In order to be notified about chat client state changes, you should subscribe as a chat client observer conforming to the ChatClientObserver protocol. Here's a snippet of code showing you how to do it:

class MyViewController: UIViewController, ChatClientObserver {

    func subscribeAsChatClientObserver() {
        BandyerSDK.instance().chatClient.add(observer: self, queue: .main)
    }
}
@implementation MyViewController

- (void)subscribeAsChatClientObserver
{
    [BandyerSDK.instance.chatClient addObserver:self queue:dispatch_get_main_queue()];
}

@end

The chat client will keep a weak reference to its observers, so if you keep a strong reference to the client you can safely subscribe as an observer and you won't get a retain cycle. The chat client has two method overloads for adding an object as an observer, the first method is addObserver: (add(observer:)) in swift) the second one is addObserver:queue: (add(observer:queue:)) in swift) (the former is just a convenience method that will call the latter providing a nil queue reference), as stated in our code documentation if you provide a nil queue as the second argument of the addObserver:queue:, your observer will be called synchronously on a background private queue, whereas if you provide a queue as the second argument in the method call, the observer will be called asynchronously on the queue you provided.
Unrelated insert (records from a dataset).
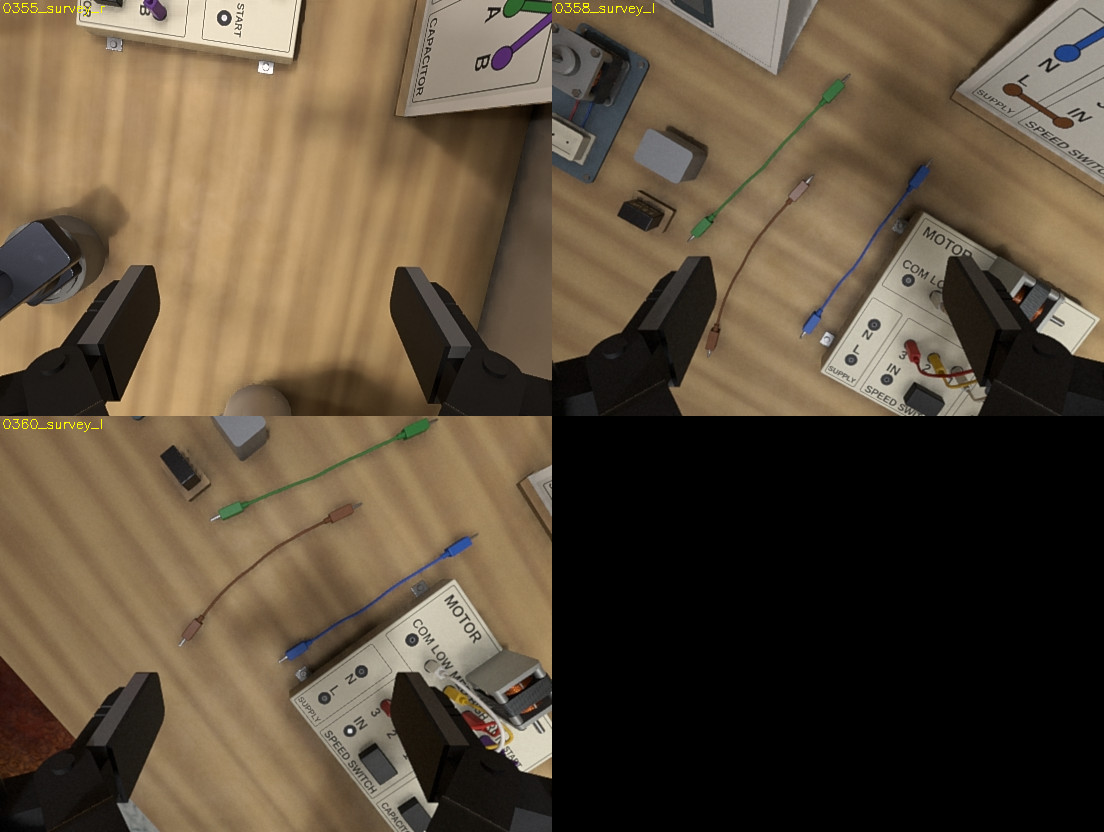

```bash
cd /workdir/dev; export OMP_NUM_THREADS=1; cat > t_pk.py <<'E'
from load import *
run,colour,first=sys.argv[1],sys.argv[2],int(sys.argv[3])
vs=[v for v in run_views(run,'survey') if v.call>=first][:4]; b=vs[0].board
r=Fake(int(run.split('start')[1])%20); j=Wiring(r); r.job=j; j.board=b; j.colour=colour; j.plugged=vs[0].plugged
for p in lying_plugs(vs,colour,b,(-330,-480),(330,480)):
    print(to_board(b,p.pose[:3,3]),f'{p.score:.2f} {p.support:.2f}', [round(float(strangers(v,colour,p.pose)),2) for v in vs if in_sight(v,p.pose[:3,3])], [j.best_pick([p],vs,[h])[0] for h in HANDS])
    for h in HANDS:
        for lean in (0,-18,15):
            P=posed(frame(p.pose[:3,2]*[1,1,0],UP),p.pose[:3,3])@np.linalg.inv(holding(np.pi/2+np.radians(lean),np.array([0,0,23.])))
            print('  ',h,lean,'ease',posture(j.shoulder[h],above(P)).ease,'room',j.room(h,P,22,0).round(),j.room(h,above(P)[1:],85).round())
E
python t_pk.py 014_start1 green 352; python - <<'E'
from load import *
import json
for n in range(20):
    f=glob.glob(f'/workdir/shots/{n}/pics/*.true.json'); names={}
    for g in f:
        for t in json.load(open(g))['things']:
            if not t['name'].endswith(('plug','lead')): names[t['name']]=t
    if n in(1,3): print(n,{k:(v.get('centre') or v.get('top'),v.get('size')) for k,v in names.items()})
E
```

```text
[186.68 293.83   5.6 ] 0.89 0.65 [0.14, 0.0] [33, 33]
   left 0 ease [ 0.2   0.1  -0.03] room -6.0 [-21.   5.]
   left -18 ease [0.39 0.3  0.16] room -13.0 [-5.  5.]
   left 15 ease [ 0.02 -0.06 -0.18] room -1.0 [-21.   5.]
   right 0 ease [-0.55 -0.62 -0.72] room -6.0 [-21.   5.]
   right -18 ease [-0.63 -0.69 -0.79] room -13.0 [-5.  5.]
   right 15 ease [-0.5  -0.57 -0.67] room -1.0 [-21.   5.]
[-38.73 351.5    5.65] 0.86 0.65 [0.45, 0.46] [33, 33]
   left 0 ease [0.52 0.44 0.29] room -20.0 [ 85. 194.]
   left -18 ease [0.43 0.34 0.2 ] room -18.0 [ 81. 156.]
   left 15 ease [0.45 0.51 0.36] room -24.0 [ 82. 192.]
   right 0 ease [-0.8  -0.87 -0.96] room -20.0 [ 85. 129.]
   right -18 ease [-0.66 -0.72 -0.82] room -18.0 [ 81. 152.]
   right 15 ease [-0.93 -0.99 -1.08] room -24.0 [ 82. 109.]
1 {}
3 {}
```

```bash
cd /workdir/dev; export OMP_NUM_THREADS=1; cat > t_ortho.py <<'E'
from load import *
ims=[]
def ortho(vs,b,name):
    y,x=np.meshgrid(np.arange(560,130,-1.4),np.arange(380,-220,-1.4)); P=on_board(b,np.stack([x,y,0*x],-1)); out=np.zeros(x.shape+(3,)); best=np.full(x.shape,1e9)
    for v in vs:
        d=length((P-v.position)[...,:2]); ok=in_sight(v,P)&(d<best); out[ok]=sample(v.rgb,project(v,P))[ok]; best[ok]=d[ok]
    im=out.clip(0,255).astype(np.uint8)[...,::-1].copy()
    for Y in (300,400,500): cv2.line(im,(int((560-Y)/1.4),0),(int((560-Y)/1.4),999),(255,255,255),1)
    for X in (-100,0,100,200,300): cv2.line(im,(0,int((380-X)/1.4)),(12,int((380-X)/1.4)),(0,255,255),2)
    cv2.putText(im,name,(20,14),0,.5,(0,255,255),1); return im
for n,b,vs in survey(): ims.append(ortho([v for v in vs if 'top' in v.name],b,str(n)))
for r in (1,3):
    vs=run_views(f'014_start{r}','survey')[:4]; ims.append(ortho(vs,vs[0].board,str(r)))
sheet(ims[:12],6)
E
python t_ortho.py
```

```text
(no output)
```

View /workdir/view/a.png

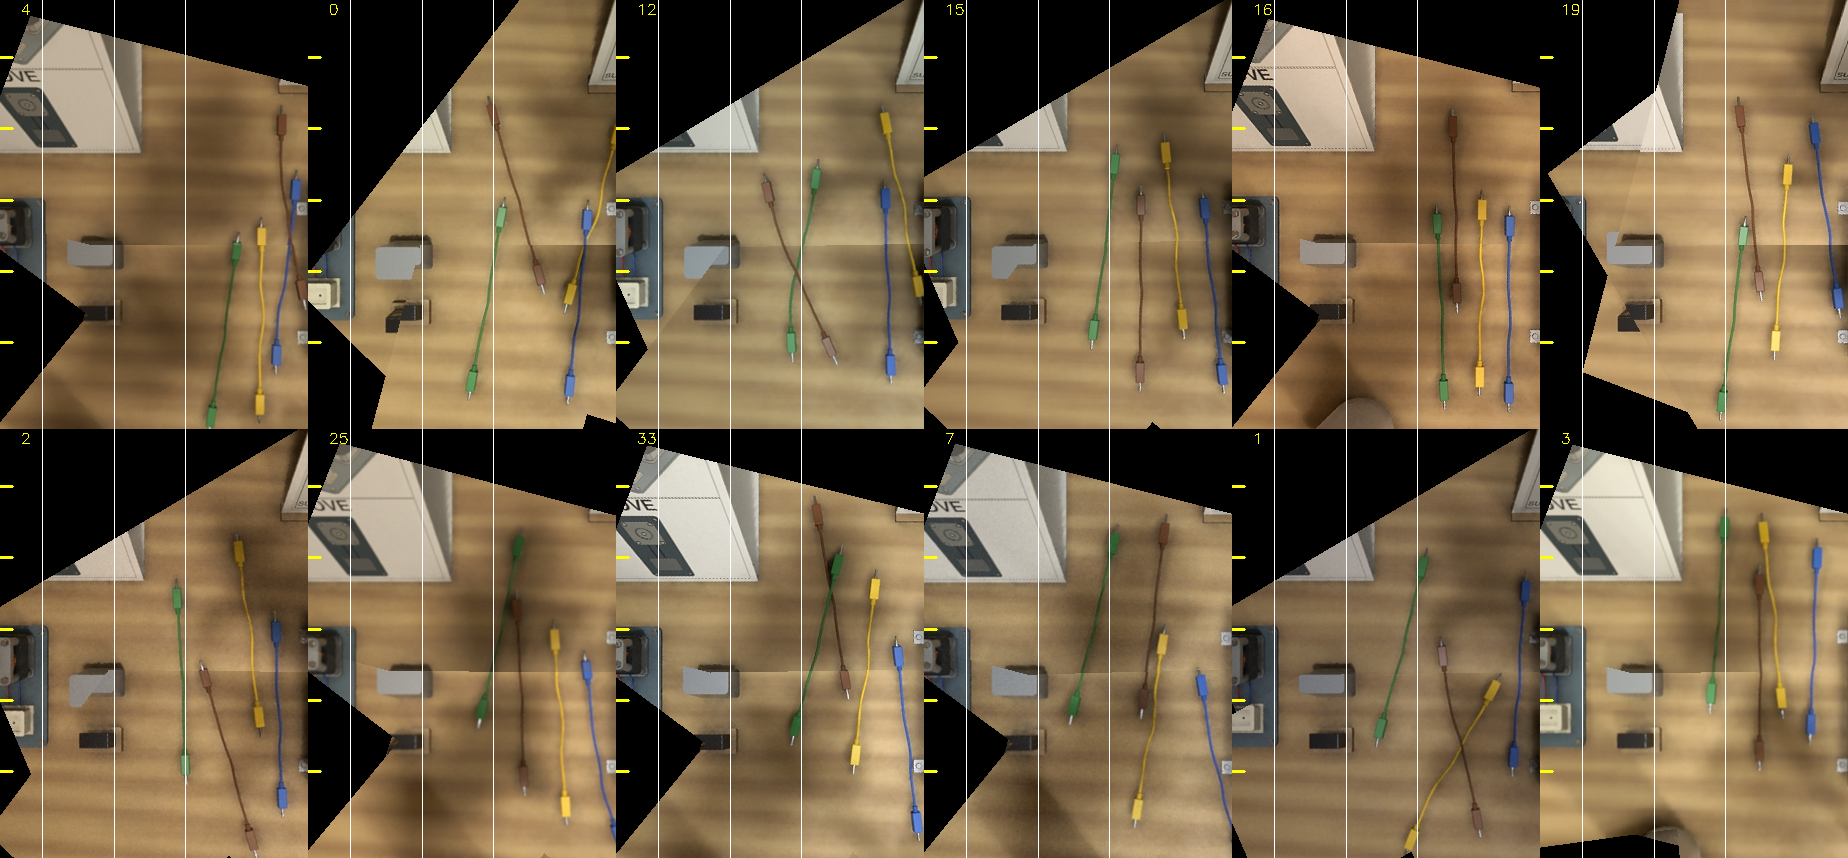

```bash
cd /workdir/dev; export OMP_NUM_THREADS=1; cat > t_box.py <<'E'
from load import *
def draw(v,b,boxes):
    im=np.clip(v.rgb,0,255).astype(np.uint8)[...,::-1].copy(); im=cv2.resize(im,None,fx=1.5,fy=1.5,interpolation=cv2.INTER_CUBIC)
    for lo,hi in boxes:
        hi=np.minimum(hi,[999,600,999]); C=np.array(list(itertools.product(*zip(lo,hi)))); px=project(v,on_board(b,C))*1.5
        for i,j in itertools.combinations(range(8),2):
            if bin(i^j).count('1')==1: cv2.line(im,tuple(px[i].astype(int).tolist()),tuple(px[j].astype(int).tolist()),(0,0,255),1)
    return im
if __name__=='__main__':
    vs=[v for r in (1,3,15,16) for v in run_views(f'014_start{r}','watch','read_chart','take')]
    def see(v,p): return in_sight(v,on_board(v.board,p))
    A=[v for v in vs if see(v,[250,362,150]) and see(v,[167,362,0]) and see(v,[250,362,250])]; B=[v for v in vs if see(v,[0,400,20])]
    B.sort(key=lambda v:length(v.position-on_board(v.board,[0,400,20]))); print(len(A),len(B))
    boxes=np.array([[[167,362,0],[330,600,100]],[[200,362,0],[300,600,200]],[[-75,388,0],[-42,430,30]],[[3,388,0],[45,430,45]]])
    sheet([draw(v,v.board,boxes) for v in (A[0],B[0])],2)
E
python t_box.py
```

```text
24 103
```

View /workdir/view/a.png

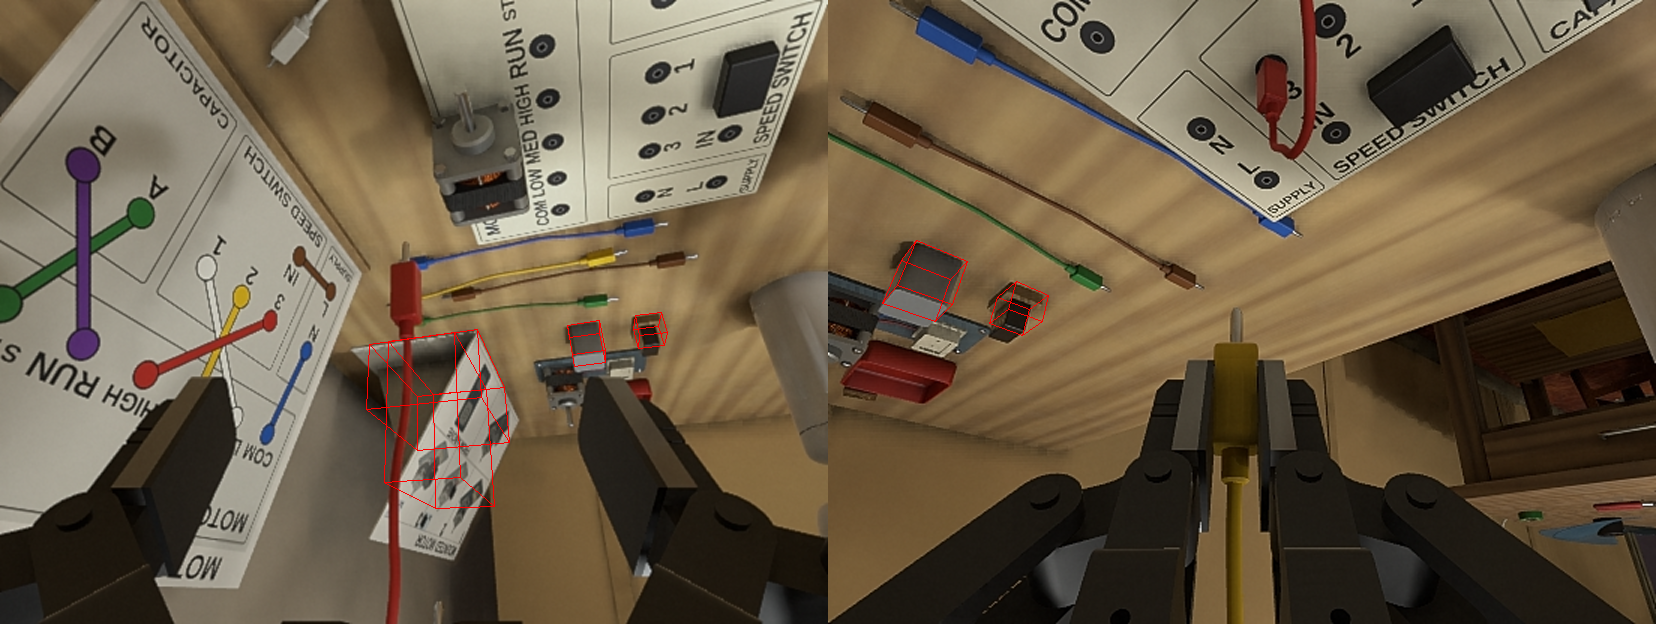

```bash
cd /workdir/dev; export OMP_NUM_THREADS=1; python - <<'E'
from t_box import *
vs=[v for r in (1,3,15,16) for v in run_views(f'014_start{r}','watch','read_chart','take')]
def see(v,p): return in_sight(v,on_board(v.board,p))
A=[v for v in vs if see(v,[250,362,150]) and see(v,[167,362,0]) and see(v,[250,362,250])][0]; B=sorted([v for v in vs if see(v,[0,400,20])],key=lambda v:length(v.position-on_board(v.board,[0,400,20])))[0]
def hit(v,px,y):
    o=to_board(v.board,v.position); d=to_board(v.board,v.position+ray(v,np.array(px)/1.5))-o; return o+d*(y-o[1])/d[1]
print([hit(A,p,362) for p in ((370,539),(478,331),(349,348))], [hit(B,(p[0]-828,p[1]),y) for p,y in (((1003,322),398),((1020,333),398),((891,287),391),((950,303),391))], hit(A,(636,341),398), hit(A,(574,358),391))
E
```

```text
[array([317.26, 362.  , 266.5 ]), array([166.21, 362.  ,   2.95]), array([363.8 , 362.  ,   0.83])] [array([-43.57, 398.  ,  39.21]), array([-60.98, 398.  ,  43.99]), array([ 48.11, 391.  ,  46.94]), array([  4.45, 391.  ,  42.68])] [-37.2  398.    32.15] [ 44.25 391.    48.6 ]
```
You must take that into account if you manipulate your UI from one of the observer protocol method.

Start / Stop

Since the initial state of the client is stopped, you must start it by yourself. The chat client provides the start() method that you must call after the BandyerSDK has been initialized and after a user session has been opened. Once the chat client notifies your observer that has started running you can perform any task, like opening a channel view controller. Remember also to call the stop() method on the client when you log out your user or when your app is going to be terminated.